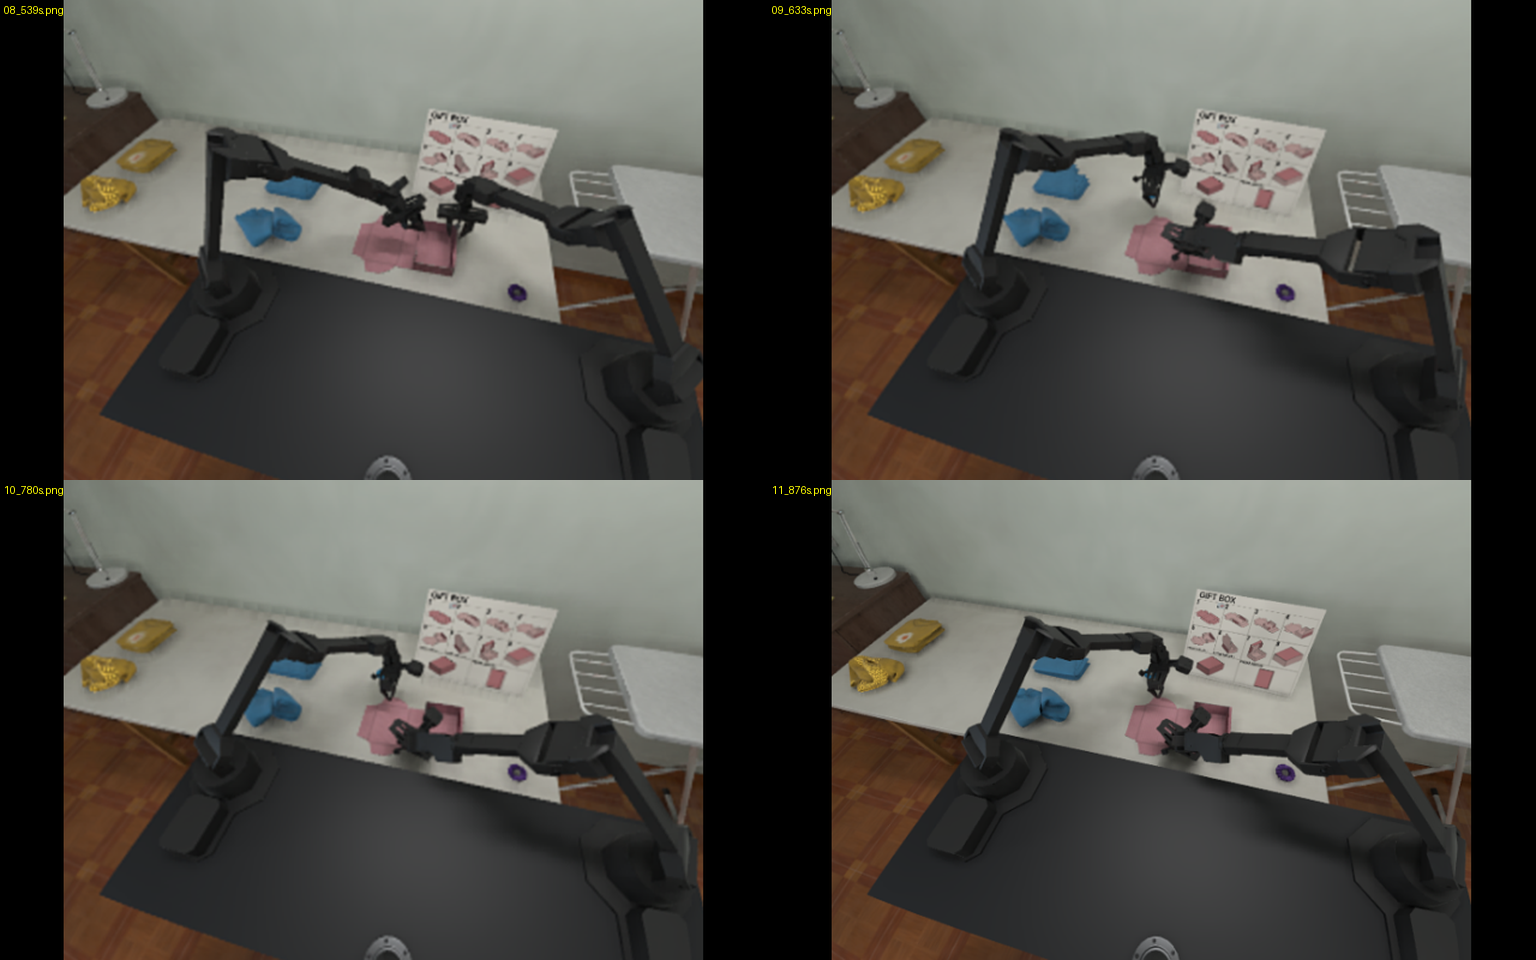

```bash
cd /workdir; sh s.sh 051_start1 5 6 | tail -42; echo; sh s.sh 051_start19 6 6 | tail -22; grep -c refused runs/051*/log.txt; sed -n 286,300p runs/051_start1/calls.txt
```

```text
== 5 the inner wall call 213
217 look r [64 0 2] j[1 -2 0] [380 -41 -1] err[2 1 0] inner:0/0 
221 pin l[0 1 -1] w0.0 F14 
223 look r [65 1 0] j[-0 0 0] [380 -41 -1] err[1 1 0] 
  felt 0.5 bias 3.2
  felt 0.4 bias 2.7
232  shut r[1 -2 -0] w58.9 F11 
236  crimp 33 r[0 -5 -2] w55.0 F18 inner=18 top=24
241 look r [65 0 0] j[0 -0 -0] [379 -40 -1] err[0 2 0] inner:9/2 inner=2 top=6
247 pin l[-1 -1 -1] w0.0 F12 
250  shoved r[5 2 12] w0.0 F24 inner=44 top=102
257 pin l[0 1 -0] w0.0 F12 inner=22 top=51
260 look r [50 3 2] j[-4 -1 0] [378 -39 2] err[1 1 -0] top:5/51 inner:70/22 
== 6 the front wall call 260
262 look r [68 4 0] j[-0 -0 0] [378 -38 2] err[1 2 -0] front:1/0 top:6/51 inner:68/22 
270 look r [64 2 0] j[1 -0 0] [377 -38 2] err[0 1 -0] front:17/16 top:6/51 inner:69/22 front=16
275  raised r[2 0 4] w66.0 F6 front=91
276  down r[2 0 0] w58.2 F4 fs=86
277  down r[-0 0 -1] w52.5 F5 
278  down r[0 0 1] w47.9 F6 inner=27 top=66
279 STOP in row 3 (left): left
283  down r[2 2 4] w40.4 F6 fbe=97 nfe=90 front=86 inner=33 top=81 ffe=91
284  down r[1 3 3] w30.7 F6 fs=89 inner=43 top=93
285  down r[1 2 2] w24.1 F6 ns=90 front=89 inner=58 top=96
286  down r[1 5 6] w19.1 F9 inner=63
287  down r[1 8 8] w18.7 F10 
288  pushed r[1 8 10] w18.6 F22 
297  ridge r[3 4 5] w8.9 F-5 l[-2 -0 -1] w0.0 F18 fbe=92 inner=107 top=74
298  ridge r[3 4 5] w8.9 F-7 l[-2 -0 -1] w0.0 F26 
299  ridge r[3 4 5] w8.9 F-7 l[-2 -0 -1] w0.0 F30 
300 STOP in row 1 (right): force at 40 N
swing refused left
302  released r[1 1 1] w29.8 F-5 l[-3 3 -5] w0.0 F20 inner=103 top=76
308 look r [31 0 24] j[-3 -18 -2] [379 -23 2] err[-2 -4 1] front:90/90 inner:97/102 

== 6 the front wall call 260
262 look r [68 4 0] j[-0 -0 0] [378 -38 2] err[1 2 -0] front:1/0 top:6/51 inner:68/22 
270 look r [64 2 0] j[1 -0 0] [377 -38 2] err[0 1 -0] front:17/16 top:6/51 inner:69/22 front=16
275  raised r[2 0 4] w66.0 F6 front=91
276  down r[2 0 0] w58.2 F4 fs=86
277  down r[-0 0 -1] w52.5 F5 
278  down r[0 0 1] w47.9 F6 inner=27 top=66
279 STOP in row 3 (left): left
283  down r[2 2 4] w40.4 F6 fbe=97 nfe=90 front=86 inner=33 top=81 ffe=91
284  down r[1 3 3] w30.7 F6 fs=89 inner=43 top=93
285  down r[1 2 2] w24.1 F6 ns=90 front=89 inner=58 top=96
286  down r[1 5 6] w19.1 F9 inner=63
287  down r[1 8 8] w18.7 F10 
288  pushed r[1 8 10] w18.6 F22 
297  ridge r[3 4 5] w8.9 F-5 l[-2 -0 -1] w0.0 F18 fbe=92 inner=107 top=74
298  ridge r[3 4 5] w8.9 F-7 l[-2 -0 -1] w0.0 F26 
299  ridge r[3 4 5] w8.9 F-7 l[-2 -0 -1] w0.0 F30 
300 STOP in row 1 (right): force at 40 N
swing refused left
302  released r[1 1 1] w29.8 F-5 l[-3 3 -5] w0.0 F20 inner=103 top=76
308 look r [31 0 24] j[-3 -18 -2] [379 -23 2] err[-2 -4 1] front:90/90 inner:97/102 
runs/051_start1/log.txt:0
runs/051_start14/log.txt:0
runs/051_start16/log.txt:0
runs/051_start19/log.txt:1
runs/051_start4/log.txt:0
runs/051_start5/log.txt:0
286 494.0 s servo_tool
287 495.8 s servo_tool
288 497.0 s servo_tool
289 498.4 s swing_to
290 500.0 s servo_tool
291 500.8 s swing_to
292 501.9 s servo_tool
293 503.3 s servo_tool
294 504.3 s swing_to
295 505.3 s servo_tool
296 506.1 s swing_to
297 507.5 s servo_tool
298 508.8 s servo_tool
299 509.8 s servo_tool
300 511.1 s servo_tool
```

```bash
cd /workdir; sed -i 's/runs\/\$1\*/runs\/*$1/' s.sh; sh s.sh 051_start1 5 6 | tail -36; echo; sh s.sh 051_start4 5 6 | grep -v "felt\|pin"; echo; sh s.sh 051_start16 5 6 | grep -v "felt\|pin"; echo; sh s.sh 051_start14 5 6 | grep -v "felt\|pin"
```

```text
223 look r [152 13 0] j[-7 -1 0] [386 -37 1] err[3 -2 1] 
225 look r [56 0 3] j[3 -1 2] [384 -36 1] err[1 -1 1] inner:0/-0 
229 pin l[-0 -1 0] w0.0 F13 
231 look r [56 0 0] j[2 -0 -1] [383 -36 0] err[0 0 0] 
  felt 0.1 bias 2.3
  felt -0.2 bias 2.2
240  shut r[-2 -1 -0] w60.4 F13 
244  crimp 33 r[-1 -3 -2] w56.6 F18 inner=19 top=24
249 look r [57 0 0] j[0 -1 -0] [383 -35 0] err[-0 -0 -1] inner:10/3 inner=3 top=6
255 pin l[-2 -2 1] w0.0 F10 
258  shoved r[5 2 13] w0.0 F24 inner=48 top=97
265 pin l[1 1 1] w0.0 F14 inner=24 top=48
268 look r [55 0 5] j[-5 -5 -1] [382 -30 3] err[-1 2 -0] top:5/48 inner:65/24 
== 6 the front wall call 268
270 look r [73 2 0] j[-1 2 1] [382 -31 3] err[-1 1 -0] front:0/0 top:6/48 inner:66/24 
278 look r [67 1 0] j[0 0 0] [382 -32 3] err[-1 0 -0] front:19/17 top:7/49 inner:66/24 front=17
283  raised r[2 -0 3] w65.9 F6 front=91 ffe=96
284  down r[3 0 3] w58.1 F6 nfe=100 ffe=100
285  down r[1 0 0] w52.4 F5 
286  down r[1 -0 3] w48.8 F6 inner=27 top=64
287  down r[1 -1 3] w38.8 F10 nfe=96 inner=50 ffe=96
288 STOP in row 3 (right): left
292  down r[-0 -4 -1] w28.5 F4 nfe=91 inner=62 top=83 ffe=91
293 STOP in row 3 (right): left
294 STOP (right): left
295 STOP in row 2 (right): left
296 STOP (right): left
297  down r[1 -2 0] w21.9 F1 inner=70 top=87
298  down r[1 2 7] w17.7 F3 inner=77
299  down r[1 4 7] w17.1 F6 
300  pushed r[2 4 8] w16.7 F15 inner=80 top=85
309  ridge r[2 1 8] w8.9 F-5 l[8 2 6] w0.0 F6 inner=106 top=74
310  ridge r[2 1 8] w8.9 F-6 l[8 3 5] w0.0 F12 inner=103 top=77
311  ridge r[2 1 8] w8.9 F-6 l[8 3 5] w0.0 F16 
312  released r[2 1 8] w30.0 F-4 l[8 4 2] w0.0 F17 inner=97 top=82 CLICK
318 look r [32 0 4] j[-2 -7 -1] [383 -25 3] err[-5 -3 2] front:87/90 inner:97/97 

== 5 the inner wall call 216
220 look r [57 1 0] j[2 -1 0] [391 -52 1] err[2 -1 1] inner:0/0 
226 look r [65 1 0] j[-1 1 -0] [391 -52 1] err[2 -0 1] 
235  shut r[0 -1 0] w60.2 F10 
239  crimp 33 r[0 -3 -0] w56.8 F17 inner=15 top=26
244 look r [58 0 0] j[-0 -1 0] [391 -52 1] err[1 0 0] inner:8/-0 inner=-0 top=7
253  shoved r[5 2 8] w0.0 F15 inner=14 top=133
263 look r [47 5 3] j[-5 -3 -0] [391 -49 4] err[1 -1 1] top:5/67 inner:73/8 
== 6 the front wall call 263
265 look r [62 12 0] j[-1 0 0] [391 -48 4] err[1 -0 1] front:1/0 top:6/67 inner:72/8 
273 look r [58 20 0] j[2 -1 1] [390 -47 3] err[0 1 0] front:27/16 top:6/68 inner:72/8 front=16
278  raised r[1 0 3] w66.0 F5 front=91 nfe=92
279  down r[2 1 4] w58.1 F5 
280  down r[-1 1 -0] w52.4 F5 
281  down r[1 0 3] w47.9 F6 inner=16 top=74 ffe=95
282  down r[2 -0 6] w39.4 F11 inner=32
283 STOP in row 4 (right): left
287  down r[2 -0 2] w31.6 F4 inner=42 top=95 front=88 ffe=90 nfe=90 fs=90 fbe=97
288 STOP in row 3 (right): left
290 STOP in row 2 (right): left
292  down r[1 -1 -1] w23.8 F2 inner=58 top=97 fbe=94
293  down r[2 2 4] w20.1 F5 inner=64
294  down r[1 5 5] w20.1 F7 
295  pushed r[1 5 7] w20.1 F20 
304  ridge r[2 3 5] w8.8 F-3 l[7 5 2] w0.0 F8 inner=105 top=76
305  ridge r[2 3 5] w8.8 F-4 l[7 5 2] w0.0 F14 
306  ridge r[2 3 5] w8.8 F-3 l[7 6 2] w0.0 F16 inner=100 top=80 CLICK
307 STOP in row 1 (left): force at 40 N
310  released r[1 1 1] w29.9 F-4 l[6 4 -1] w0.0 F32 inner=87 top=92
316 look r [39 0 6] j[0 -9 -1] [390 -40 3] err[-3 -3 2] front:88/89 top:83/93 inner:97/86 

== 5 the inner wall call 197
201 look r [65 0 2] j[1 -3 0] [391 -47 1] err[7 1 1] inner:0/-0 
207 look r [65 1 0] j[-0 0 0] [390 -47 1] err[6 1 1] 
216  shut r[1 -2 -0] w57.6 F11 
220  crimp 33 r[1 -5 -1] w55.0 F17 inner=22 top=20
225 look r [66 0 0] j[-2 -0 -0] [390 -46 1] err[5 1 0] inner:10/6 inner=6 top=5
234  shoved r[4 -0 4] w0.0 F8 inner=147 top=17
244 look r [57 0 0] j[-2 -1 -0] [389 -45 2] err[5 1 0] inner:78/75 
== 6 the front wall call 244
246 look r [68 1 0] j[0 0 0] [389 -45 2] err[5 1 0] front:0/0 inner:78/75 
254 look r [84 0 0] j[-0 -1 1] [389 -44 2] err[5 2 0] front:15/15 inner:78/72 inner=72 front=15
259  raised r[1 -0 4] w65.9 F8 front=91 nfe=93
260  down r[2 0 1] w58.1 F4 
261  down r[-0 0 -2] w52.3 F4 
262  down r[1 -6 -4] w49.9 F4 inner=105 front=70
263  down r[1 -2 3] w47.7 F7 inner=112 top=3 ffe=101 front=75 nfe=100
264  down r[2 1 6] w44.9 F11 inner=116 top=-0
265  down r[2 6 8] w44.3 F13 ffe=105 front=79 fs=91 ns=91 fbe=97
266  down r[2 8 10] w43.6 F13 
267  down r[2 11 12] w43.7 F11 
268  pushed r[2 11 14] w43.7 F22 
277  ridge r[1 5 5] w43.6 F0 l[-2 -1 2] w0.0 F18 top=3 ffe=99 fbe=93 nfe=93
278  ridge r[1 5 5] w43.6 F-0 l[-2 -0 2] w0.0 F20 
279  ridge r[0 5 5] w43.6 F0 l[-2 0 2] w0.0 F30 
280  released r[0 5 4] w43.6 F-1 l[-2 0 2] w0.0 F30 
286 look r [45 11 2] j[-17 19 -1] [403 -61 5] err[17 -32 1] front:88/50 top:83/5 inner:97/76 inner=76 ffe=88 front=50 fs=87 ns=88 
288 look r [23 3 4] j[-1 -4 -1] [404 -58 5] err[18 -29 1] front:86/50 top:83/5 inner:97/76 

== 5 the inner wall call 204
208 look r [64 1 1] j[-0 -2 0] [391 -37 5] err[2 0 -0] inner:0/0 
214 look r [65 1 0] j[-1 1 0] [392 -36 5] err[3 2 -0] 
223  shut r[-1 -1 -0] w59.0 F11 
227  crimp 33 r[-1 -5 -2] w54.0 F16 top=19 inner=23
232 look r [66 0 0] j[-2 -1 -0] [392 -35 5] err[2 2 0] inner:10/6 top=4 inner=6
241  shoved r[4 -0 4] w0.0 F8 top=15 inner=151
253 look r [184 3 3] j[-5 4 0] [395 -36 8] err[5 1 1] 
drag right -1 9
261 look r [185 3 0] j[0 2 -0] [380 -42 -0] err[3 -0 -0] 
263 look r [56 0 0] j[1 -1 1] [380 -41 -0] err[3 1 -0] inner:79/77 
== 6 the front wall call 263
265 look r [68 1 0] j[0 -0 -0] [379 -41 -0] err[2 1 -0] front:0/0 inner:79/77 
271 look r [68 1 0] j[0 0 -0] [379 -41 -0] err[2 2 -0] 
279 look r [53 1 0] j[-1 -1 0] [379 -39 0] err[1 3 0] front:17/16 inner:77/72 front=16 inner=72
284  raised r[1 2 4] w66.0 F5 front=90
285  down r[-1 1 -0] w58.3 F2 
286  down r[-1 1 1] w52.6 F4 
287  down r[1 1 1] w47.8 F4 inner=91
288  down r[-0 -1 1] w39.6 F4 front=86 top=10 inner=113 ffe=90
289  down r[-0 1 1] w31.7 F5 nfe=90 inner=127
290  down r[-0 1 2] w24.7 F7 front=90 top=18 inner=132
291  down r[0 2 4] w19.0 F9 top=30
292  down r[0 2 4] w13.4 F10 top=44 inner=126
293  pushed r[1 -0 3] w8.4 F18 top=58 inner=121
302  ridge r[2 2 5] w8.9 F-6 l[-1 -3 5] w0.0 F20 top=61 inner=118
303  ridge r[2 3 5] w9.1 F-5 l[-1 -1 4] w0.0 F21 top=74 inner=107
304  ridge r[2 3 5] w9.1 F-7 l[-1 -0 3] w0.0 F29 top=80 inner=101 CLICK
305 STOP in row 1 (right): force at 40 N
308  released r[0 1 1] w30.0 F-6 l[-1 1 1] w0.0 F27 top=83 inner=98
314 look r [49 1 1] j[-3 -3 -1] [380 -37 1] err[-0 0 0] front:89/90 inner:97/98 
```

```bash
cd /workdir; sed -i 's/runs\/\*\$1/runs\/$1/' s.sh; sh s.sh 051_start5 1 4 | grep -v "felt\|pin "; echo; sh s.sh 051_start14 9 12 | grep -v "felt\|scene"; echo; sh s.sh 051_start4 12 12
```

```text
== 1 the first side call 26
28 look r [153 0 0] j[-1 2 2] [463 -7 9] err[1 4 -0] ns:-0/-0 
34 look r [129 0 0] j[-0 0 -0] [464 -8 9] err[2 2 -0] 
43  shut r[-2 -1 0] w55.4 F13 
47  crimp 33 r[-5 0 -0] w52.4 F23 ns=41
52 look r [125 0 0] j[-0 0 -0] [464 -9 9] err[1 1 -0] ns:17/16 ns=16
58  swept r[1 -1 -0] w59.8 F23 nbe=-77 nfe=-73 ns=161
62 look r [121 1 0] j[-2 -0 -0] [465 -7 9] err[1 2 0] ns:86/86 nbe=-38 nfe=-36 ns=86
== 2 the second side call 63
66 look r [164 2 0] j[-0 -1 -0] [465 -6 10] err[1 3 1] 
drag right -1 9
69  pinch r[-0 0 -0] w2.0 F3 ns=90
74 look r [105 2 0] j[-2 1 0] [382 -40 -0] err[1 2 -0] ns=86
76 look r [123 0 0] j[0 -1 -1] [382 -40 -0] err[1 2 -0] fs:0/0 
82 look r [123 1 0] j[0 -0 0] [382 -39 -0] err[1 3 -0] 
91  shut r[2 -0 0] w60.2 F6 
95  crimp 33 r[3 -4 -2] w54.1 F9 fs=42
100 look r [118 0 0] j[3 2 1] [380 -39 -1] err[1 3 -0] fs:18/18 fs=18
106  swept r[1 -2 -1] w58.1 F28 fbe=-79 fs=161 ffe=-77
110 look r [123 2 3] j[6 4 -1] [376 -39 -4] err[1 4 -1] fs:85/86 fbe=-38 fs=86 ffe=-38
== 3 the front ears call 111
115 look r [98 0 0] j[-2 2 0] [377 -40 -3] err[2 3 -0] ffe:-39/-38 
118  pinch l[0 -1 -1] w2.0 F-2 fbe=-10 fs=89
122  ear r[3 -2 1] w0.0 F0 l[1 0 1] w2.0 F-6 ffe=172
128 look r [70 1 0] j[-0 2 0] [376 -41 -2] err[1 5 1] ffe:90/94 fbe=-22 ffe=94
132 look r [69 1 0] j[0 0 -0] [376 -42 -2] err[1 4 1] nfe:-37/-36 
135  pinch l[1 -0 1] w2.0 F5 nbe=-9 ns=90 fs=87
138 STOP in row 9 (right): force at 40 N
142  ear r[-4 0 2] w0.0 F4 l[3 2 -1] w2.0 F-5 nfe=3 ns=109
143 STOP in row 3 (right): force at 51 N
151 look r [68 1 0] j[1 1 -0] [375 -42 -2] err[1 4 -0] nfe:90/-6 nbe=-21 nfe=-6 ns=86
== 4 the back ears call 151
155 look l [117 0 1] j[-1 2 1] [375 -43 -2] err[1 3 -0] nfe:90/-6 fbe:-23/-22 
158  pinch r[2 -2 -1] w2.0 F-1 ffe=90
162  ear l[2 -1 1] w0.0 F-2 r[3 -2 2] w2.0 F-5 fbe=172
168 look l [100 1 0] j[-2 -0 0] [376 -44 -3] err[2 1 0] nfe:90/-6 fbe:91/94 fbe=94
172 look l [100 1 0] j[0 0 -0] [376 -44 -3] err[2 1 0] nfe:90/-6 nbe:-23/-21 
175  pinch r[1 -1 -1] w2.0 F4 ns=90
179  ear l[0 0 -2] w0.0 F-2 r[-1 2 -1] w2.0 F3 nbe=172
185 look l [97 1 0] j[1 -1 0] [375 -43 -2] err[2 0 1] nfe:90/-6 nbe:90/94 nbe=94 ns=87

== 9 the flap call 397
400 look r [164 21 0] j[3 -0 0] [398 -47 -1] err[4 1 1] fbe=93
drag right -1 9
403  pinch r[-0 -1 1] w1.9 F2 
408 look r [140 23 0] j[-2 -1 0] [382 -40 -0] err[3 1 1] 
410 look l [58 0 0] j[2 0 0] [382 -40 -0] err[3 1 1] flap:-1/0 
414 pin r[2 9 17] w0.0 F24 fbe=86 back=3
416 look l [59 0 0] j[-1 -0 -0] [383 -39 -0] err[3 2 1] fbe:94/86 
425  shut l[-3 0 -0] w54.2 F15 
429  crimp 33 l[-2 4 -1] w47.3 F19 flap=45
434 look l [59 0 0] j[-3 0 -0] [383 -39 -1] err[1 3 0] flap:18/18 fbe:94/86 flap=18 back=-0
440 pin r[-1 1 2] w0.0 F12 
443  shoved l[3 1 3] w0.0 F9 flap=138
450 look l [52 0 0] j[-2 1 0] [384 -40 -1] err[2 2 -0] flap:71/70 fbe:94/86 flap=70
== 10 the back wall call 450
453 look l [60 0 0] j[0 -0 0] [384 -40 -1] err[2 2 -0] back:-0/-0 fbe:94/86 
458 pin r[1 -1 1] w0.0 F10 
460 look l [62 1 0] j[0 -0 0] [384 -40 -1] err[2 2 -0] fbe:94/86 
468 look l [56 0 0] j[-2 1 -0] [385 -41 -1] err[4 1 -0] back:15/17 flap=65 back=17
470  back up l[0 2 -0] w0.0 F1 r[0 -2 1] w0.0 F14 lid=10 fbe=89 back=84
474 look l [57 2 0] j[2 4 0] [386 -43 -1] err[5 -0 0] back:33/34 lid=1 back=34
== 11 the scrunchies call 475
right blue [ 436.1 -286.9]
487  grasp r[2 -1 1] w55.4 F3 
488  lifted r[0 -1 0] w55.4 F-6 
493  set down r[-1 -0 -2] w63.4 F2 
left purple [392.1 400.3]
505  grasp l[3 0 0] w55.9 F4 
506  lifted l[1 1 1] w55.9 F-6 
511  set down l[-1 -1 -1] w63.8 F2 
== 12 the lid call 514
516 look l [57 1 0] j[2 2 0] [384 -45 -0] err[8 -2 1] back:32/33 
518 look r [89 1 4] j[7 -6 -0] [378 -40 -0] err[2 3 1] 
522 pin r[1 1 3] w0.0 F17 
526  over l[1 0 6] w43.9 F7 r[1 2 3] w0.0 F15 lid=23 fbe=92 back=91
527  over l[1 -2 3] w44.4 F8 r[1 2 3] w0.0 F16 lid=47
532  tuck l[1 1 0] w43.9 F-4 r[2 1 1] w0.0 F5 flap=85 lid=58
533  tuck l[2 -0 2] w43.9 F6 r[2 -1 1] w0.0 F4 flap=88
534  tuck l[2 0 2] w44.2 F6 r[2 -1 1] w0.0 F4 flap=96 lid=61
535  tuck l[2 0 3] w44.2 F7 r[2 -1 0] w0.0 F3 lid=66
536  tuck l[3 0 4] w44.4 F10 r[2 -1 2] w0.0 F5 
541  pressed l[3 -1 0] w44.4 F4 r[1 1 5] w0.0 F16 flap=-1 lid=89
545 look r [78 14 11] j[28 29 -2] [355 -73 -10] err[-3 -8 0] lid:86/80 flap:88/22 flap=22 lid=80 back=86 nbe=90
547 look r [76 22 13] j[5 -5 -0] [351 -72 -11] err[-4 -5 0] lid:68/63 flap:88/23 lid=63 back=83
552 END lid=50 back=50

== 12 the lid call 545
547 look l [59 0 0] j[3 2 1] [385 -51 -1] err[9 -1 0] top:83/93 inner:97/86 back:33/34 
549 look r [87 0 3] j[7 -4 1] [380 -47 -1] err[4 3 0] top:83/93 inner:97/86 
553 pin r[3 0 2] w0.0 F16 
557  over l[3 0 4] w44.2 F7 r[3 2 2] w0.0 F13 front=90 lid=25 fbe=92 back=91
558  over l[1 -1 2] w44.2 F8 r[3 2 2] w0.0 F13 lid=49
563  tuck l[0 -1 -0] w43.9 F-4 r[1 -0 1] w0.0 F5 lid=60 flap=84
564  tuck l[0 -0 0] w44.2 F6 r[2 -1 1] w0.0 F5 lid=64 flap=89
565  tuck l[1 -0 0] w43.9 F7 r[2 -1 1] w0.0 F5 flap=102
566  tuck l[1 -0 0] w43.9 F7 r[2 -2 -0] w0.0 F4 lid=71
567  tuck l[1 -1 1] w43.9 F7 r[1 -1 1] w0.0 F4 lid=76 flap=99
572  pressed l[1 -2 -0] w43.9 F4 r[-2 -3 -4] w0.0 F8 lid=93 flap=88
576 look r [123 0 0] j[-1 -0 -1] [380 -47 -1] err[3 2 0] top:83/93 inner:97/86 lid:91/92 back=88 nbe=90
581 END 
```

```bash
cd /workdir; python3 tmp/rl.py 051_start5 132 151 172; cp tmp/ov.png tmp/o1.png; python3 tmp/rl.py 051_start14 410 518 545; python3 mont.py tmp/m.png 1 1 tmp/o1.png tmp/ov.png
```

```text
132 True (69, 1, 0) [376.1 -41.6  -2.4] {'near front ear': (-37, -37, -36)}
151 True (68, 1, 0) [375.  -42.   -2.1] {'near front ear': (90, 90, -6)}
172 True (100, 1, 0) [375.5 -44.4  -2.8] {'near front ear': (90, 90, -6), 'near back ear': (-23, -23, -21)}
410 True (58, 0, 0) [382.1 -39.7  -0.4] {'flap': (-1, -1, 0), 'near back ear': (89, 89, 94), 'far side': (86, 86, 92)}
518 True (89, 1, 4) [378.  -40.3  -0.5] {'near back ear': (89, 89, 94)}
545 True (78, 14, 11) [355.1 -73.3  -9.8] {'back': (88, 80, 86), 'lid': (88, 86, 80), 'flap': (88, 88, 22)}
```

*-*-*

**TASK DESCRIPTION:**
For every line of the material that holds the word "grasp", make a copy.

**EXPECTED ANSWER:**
487  grasp r[2 -1 1] w55.4 F3 
505  grasp l[3 0 0] w55.9 F4 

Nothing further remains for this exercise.